Race to the Top competition

More handouts (small change… just $10,000,000,000) from the US Department of Education to the teachers unions. The media treatment makes it sounds like it might actually made a difference. That is probably wrong – nothing sensible is likely to come out of the education establishment in D.C.:

Through Race to the Top, we are asking States to advance reforms around four specific areas:

• Adopting standards and assessments that prepare students to succeed in college and the workplace and to compete in the global economy;

• Building data systems that measure student growth and success, and inform teachers and principals about how they can improve instruction;

• Recruiting, developing, rewarding, and retaining effective teachers and principals, especially where they are needed most; and

• Turning around our lowest-achieving schools.

Awards in Race to the Top will go to States that are leading the way with ambitious yet achievable plans for implementing coherent, compelling, and comprehensive education reform.

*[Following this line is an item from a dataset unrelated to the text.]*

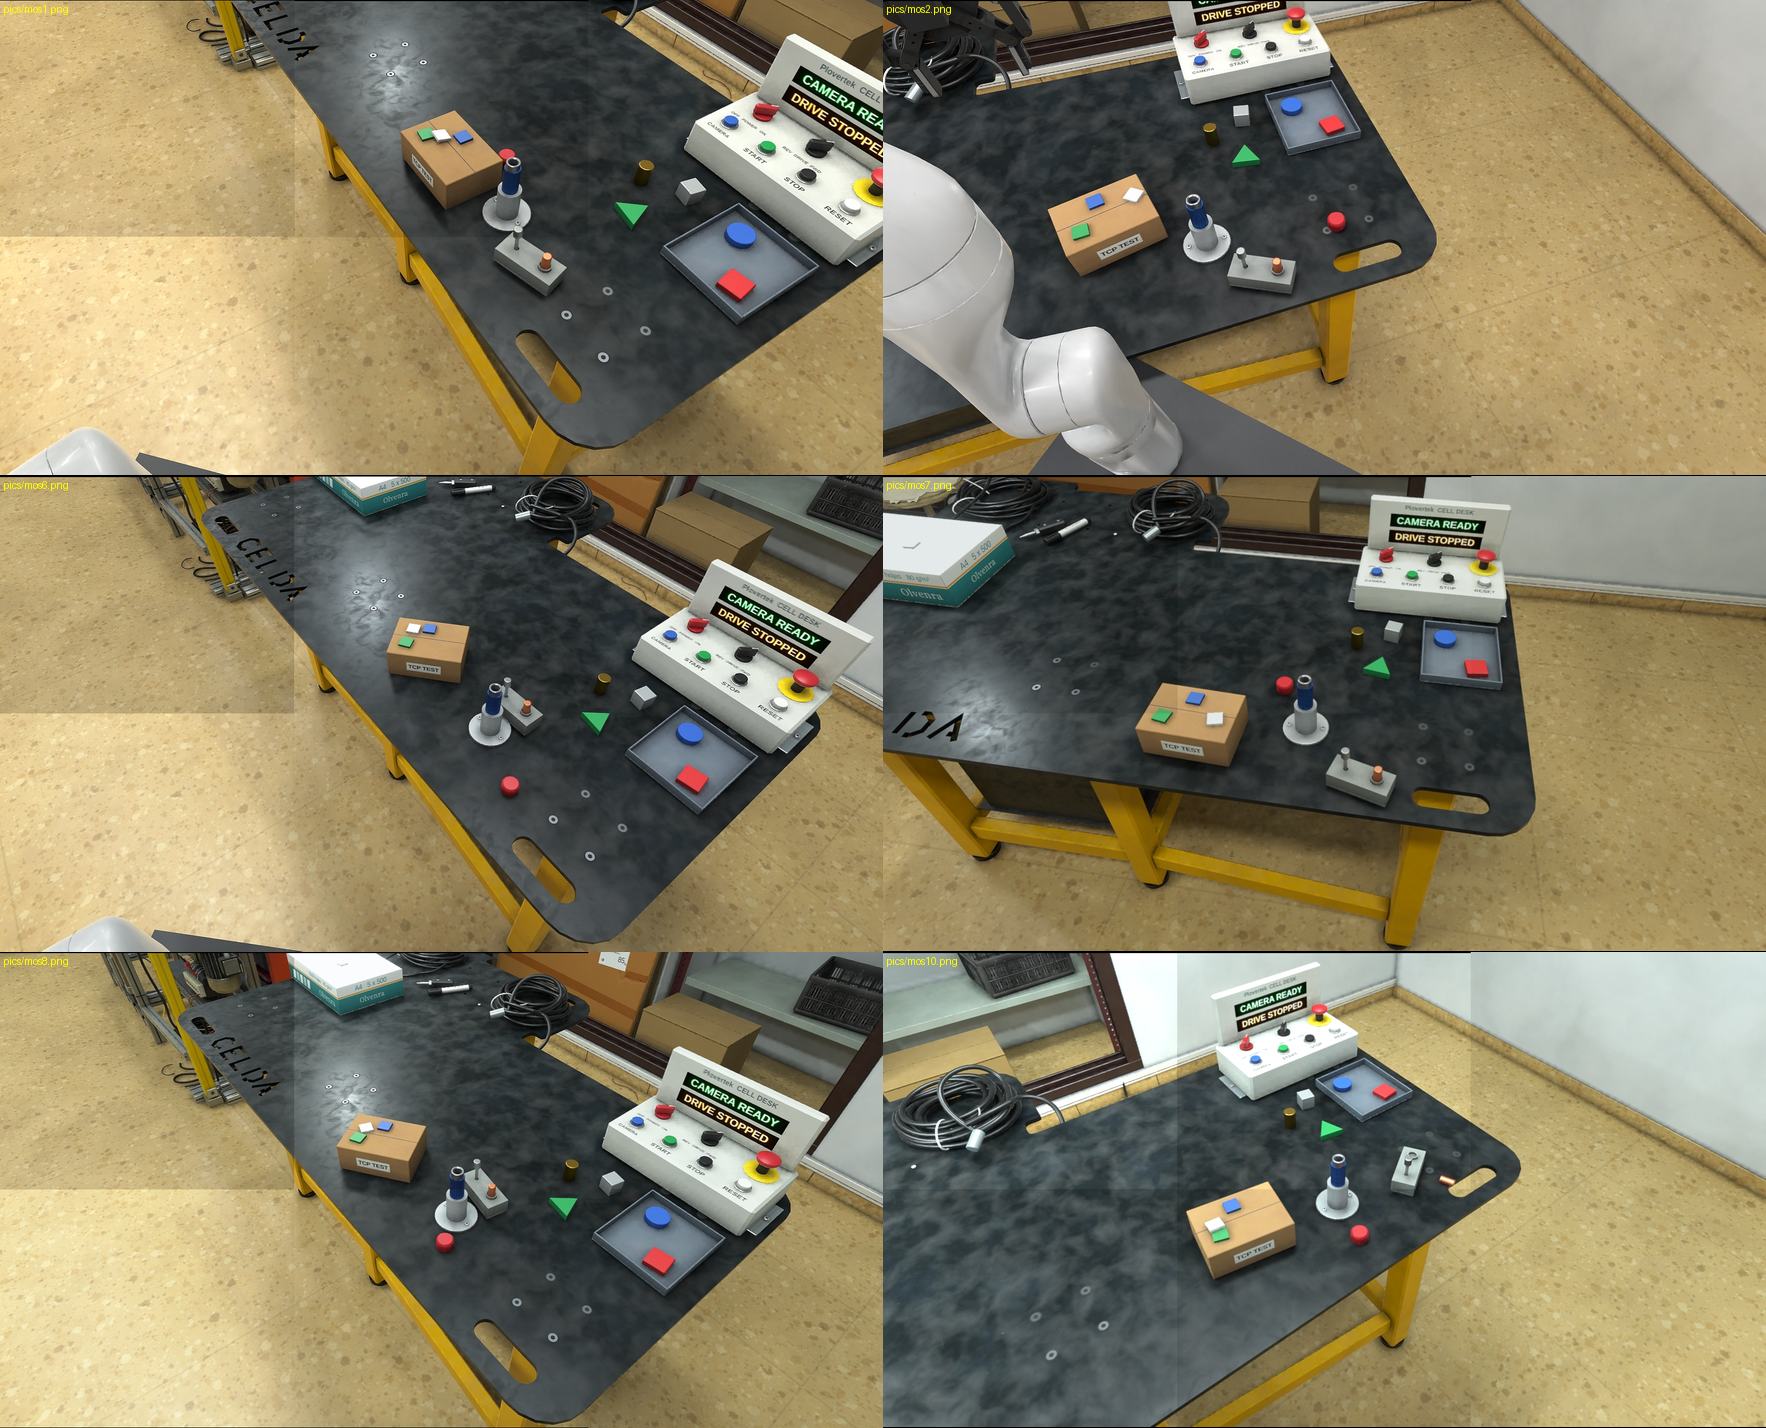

Race to the Top winners will help trail-blaze effective reforms and provide examples for States and local school districts throughout the country to follow as they too are hard at work on reforms that can transform our schools for decades to come.

I think “fixing the schools” could be extremely simple – a twist on the fee-and-dividend (revenue-neutral carbon tax). That is full value vouchers: give each student (the consumer) a voucher of value equal to what the public schools are currently spending per pupil. I.e., give it all back, then allow the consumer to decide where she wants to buy her education. Oddly, the teachers unions don’t like my idea.